Second, in about half of the states, landlords have been given statutory landlord’s lien rights. The statutory lien rights differ from state to state as to timing, priority and limitations, but typically provide the landlord with a lien on all of the tenant’s personal property located within the demised premises as security for the tenant’s obligations under the lease. In many states, these statutory liens replace or supplement the common law remedies of distress and distraint. In some states, the statutory lien rights are limited to a specific amount or period of time and many states provide that the landlord’s lien is subordinate to any perfected security interests in the tenant’s personal property existing before such property was transferred to the premises. There is no uniform or model landlord’s lien law and reference must be made to the specific statutes in each applicable jurisdiction. For example, in the District of Columbia, the statutory lien terminates three months after the rent owed became due or upon the termination of any action seeking such unpaid rent brought by landlord within that three-month period. By comparison, the statutory landlord’s lien in Virginia is quite strong, relating back to the commencement of the lease and superior to any other lien upon the tenant’s property located at the premises, except for liens attaching prior to the commencement of the lease term and tax liens. Maryland has no statutory lien rights in favor of a landlord, so a landlord would have to pursue an action for distress with the ability to then lien the personal property if successful in obtaining a judgment. In all of the states, enforcement of the statutory landlord’s lien rights requires the landlord to file a court action and follow very detailed procedures designed to afford the tenant adequate due process prior to losing its property. While the statutory landlord’s lien provides additional security for the landlord, it is also a cumbersome progress that is expensive and time consuming, limited by statute and subject to avoidance in the event of a tenant bankruptcy.

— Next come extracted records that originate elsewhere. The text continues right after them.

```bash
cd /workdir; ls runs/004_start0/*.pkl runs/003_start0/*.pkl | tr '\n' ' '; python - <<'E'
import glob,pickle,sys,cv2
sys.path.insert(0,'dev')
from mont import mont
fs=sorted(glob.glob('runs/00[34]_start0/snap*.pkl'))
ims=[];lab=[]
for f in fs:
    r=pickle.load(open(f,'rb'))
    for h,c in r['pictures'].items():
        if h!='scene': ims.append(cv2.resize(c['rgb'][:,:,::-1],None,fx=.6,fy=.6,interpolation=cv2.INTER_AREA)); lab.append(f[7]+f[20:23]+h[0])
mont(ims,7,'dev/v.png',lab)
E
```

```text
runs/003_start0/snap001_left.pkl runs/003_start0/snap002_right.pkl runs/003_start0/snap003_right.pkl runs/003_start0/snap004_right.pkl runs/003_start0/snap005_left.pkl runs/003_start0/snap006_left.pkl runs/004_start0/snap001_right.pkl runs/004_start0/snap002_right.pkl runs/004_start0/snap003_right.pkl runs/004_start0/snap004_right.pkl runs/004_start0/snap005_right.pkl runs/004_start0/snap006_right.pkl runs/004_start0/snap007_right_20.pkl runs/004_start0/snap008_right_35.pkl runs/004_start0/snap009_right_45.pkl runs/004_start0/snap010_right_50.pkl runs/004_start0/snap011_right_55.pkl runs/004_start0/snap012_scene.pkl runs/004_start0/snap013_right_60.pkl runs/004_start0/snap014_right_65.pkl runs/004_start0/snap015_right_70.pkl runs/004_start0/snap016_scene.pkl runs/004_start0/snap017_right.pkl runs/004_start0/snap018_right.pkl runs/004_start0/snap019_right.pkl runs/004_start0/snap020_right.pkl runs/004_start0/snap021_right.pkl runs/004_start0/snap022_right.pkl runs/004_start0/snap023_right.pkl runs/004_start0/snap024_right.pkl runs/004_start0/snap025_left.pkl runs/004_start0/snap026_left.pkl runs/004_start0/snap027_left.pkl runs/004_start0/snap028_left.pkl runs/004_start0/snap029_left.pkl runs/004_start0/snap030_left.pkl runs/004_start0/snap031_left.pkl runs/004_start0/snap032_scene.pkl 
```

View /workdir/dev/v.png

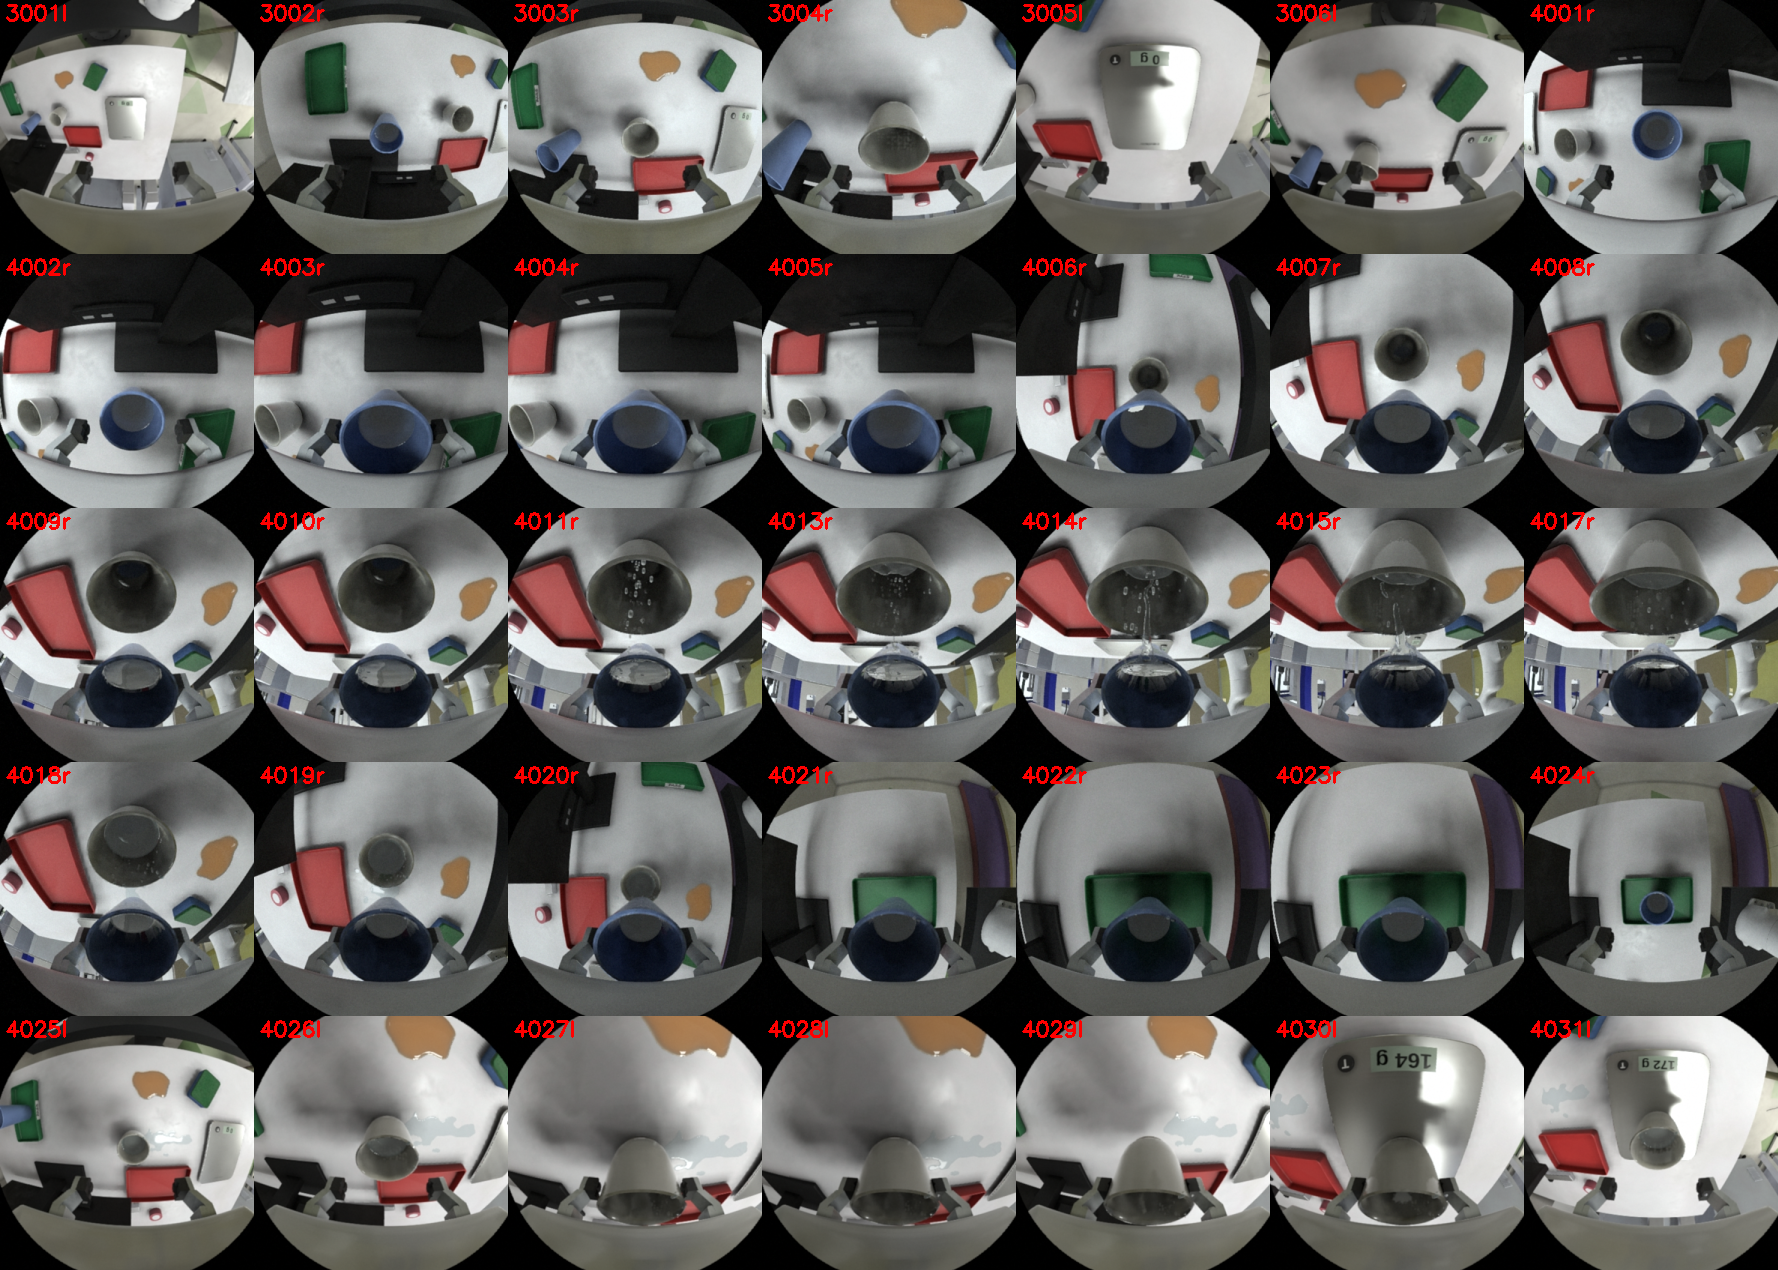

The third way that a landlord may obtain a lien against the tenant’s personal property and fixtures is through a consensual security interest under Article 9 of the Uniform Commercial Code (the “UCC”). Since a written security agreement is required to create the security interest, the landlord must include language in the lease setting forth the security interest and adequately describing the collateral. The landlord must then perfect the security interest by filing a UCC financing statement in the appropriate state filing office, which financing statement may be filed without the tenant’s signature provided the filing is authorized by the tenant. Without the required filing, the landlord’s security interest would be unperfected and subordinate to any creditor who has a perfected security interest in the same personal property. After a tenant default, the landlord may foreclose on the property pursuant to the procedures set forth in the UCC without requirement of filing a court action or exercising other judicial process. The UCC security interest offers significant advantages over both the common law rights of distress and distraint and a statutory landlord’s lien because it provides the landlord with greater flexibility in enforcing the lien while giving the landlord the right to immediate possession and control over the tenant’s secured property without the need for judicial action, and is a much less burdensome process than enforcing a statutory landlord’s lien or pursuing an action for distress. Additionally, in the event of the tenant’s bankruptcy, a landlord maintaining a perfected UCC security interest would be treated as a secured creditor, subject to the automatic stay and other bankruptcy protections offered the tenant as debtor.

One caveat for landlords is that UCC financing statements are only valid for five years, so the landlord may want to implement a tracking system in order to safeguard against the failure to file the necessary continuation statements prior to their expiration.